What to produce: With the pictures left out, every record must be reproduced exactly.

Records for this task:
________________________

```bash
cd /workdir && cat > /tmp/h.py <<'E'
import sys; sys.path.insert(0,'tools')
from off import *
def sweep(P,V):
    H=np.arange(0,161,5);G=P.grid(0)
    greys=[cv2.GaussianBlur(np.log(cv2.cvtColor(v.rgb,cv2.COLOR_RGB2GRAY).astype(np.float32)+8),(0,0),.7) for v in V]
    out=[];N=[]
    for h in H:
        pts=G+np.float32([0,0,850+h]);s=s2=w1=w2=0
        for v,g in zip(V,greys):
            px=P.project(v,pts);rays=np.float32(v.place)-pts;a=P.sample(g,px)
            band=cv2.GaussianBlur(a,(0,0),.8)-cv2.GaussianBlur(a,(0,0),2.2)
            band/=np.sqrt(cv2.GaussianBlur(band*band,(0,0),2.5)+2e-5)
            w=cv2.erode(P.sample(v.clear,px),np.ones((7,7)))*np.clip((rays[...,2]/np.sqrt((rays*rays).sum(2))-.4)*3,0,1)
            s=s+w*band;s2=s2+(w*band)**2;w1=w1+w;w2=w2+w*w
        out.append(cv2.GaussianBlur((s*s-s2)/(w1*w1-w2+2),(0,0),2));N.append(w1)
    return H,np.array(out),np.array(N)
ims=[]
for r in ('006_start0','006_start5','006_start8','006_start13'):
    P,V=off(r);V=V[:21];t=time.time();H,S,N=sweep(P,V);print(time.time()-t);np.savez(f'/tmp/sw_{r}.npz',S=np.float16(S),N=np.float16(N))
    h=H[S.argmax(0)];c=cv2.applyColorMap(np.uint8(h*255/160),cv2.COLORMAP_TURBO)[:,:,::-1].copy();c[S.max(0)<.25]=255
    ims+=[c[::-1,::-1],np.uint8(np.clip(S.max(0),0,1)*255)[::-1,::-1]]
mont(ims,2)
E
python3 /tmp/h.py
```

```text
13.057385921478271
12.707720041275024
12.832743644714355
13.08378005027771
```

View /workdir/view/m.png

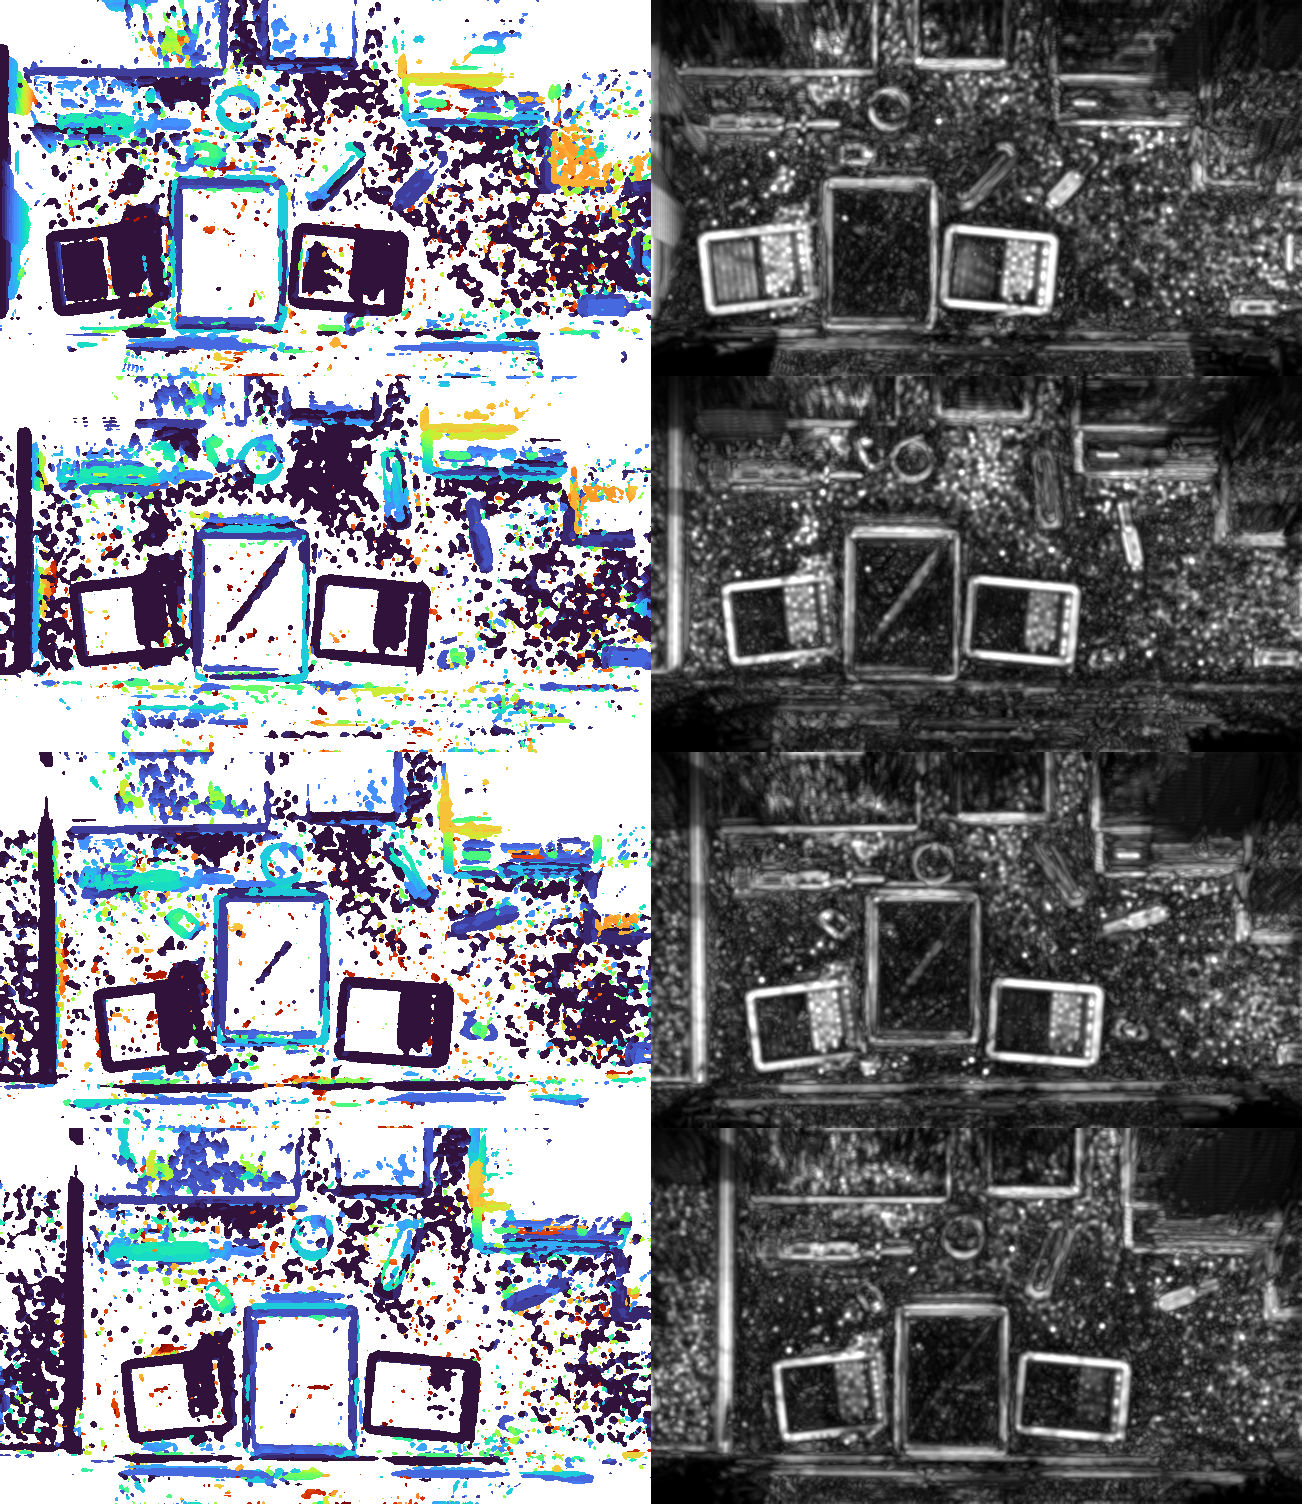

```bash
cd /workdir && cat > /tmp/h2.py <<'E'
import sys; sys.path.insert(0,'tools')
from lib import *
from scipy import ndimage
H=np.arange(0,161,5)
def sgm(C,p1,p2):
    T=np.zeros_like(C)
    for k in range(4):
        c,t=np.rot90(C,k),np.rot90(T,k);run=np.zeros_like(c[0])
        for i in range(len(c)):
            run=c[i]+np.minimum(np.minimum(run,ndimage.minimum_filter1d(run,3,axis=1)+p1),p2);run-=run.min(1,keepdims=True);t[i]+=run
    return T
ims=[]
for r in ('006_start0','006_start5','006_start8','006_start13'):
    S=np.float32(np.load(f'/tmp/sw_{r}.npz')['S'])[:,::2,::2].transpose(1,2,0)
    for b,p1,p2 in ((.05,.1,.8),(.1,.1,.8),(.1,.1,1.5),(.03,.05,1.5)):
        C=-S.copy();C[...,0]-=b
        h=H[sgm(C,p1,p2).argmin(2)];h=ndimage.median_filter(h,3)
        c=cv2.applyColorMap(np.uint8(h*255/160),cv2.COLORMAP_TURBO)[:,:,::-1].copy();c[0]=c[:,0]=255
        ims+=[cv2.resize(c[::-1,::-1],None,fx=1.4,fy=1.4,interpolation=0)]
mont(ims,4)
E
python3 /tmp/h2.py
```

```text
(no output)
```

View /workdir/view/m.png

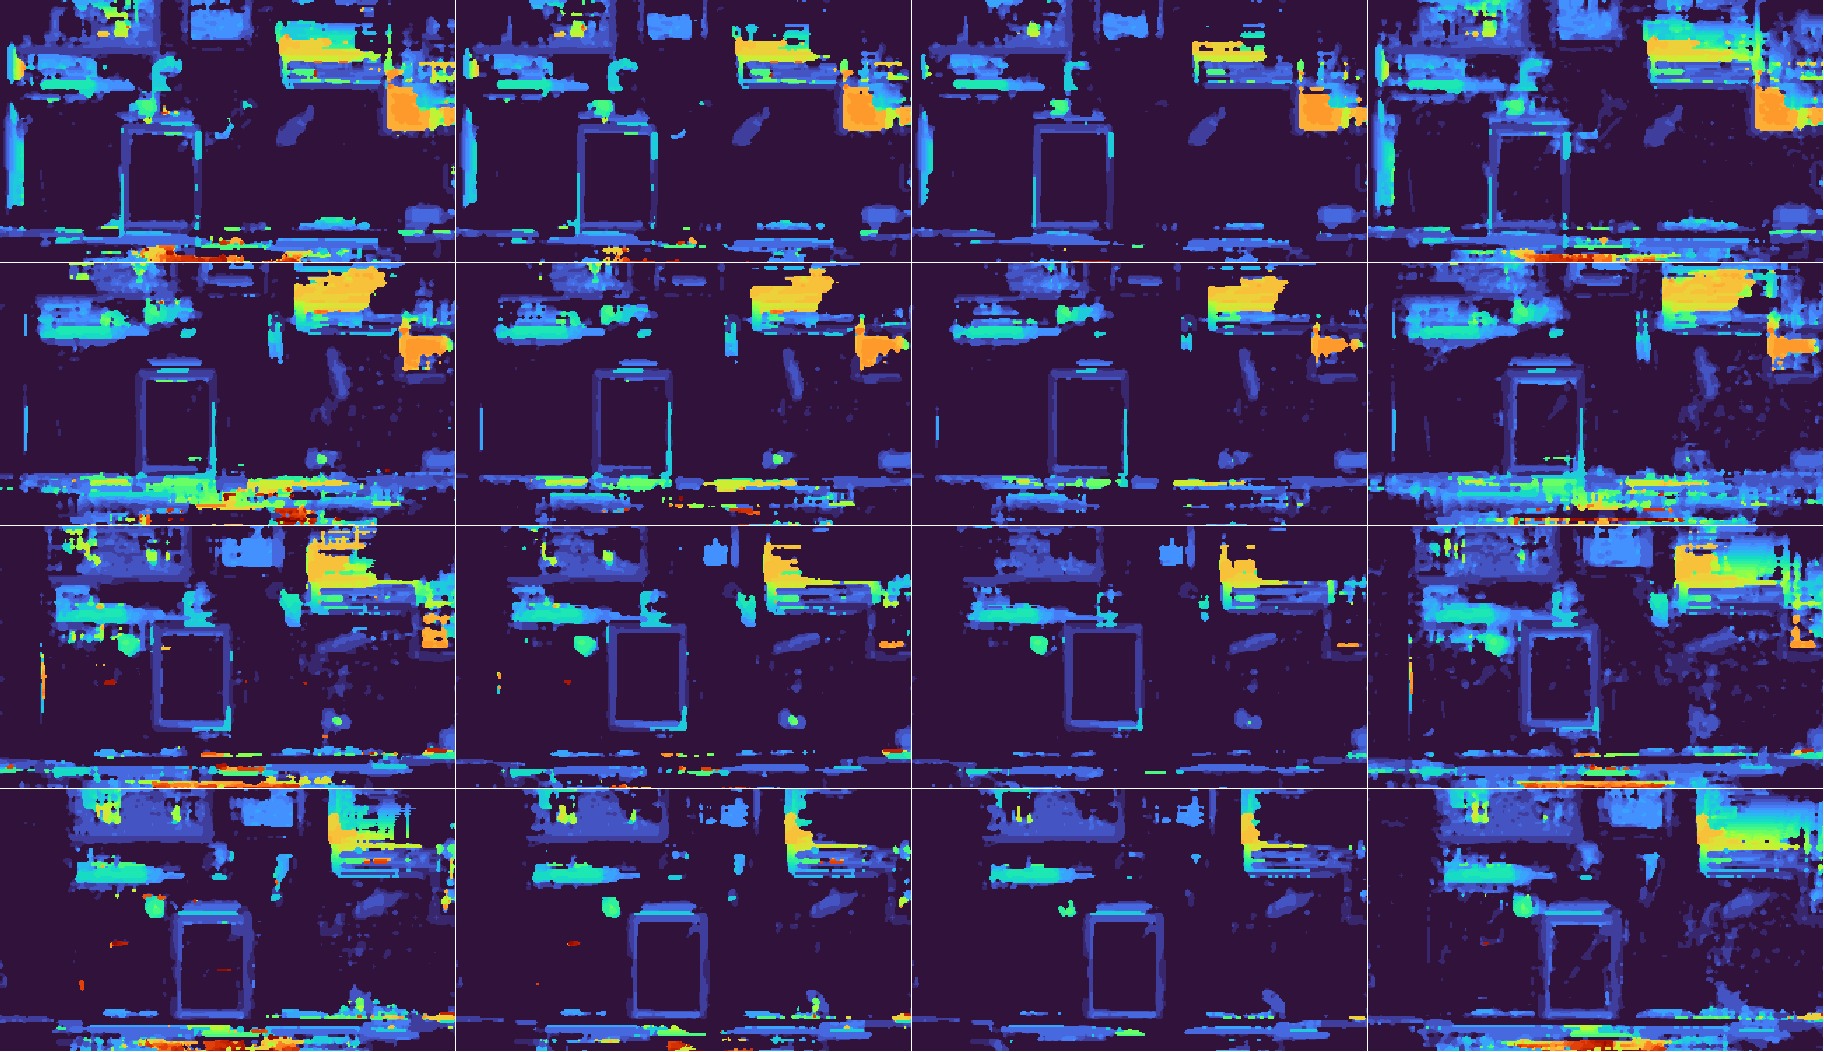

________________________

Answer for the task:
```bash
cd /workdir && cat > /tmp/h.py <<'E'
import sys; sys.path.insert(0,'tools')
from off import *
def sweep(P,V):
    H=np.arange(0,161,5);G=P.grid(0)
    greys=[cv2.GaussianBlur(np.log(cv2.cvtColor(v.rgb,cv2.COLOR_RGB2GRAY).astype(np.float32)+8),(0,0),.7) for v in V]
    out=[];N=[]
    for h in H:
        pts=G+np.float32([0,0,850+h]);s=s2=w1=w2=0
        for v,g in zip(V,greys):
            px=P.project(v,pts);rays=np.float32(v.place)-pts;a=P.sample(g,px)
            band=cv2.GaussianBlur(a,(0,0),.8)-cv2.GaussianBlur(a,(0,0),2.2)
            band/=np.sqrt(cv2.GaussianBlur(band*band,(0,0),2.5)+2e-5)
            w=cv2.erode(P.sample(v.clear,px),np.ones((7,7)))*np.clip((rays[...,2]/np.sqrt((rays*rays).sum(2))-.4)*3,0,1)
            s=s+w*band;s2=s2+(w*band)**2;w1=w1+w;w2=w2+w*w
        out.append(cv2.GaussianBlur((s*s-s2)/(w1*w1-w2+2),(0,0),2));N.append(w1)
    return H,np.array(out),np.array(N)
ims=[]
for r in ('006_start0','006_start5','006_start8','006_start13'):
    P,V=off(r);V=V[:21];t=time.time();H,S,N=sweep(P,V);print(time.time()-t);np.savez(f'/tmp/sw_{r}.npz',S=np.float16(S),N=np.float16(N))
    h=H[S.argmax(0)];c=cv2.applyColorMap(np.uint8(h*255/160),cv2.COLORMAP_TURBO)[:,:,::-1].copy();c[S.max(0)<.25]=255
    ims+=[c[::-1,::-1],np.uint8(np.clip(S.max(0),0,1)*255)[::-1,::-1]]
mont(ims,2)
E
python3 /tmp/h.py
```

```text
13.057385921478271
12.707720041275024
12.832743644714355
13.08378005027771
```

View /workdir/view/m.png


```bash
cd /workdir && cat > /tmp/h2.py <<'E'
import sys; sys.path.insert(0,'tools')
from lib import *
from scipy import ndimage
H=np.arange(0,161,5)
def sgm(C,p1,p2):
    T=np.zeros_like(C)
    for k in range(4):
        c,t=np.rot90(C,k),np.rot90(T,k);run=np.zeros_like(c[0])
        for i in range(len(c)):
            run=c[i]+np.minimum(np.minimum(run,ndimage.minimum_filter1d(run,3,axis=1)+p1),p2);run-=run.min(1,keepdims=True);t[i]+=run
    return T
ims=[]
for r in ('006_start0','006_start5','006_start8','006_start13'):
    S=np.float32(np.load(f'/tmp/sw_{r}.npz')['S'])[:,::2,::2].transpose(1,2,0)
    for b,p1,p2 in ((.05,.1,.8),(.1,.1,.8),(.1,.1,1.5),(.03,.05,1.5)):
        C=-S.copy();C[...,0]-=b
        h=H[sgm(C,p1,p2).argmin(2)];h=ndimage.median_filter(h,3)
        c=cv2.applyColorMap(np.uint8(h*255/160),cv2.COLORMAP_TURBO)[:,:,::-1].copy();c[0]=c[:,0]=255
        ims+=[cv2.resize(c[::-1,::-1],None,fx=1.4,fy=1.4,interpolation=0)]
mont(ims,4)
E
python3 /tmp/h2.py
```

```text
(no output)
```

View /workdir/view/m.png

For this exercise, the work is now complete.